Várias narrativas produzidas por algumas mulheres posseiras reafirmaram categoricamente que a terra deveria ficar com eles, mesmo porque era ali que nasceram e foram criados. Nesse sentido D. Preta, em entrevista, afirma:

nós pensávamos que a terra era nossa, pois nós tínhamos sido nascidos e criados aqui, e eu não lembro que Fiote tivesse terra aqui não. Agora, quando a gente é mais nova, a gente pensa pouco, ficava naquela: o que é que esse homem já vem fazer, tirar nós daqui, ele num tem terra. Aqui nós falávamos assim. Ah! Nós sofremos demais, precisa de ver.

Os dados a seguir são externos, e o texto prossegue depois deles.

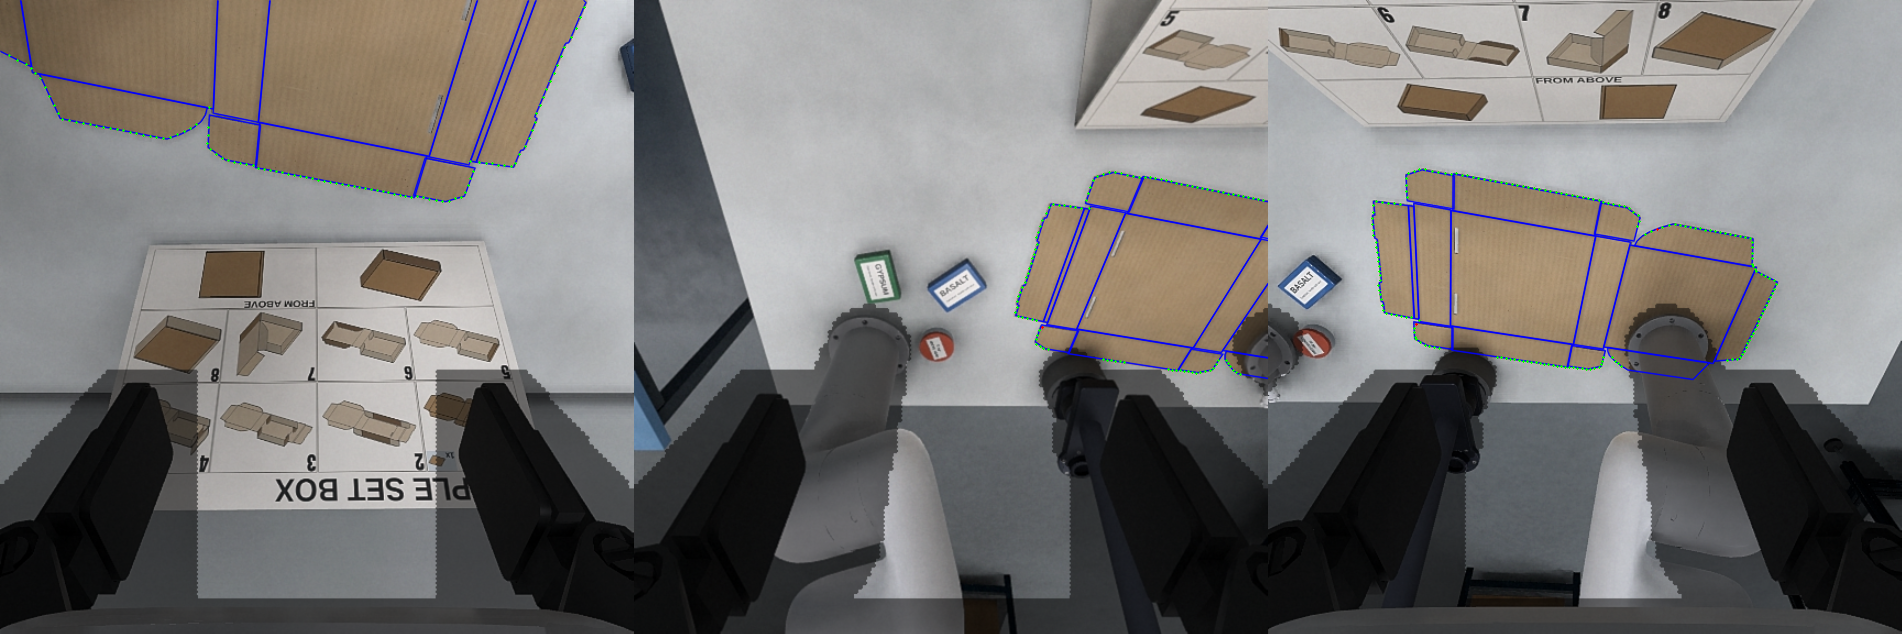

As experiências anteriores vividas por estes homens e mulheres foram fundamentais para a vitória da permanência na posse da terra na Fazenda Córrego da Onça. Essas 32 famílias tiveram que se opor ao Poder Judiciário, ao executivo e ao poder econômico, além de enfrentar algumas propostas então levantadas pelo sindicato, sobre a legalidade do direito de Fiote Caiado em relação àquelas terras.

Orlando Tomazini, médico e um dos interlocutores dos posseiros da Fazenda Córrego da Onça, analisou em versos a história e a tomada de decisão dos posseiros da referida fazenda, fazendo uma excelente interpretação do fato ocorrido:

Tem injustiça acontecendo aqui Com os posseiros da banda da serra, E não adianta esconder que eu vi, Foram expulsos de suas terras. Sem o trabalho, para onde vão?

Aumentar as filas de quem perde o chão. Estamos aqui para denunciar

Esta estrutura de dominação Que até impede de trabalhar

Quem sempre na vida só lavrou o chão. Foi a própria lei que praticou o ato, Não foi o capricho do destino não. Por isso agora contamos o fato Para impedir esta situação.

Vinte e sete anos a posse mais nova, Dezessete só de usucapião,

As benfeitorias são a grande prova, Quem tem o direito não é o patrão. Mas a lei tampou os olhos dos posseiros Pra poder ditar uma sentença errada, Só porque ainda mais vale o dinheiro, Que o pobre cabloco grudado na enxada. Quarenta família sem as suas terras, Mais um fazendeiro com terras demais. Este fato só uma verdade encerra: Será que estas terras vão virar capim, No lugar do milho, arroz e o feijão? A justiça injusta decretou que sim. Só o povo unido pode dizer NÃO!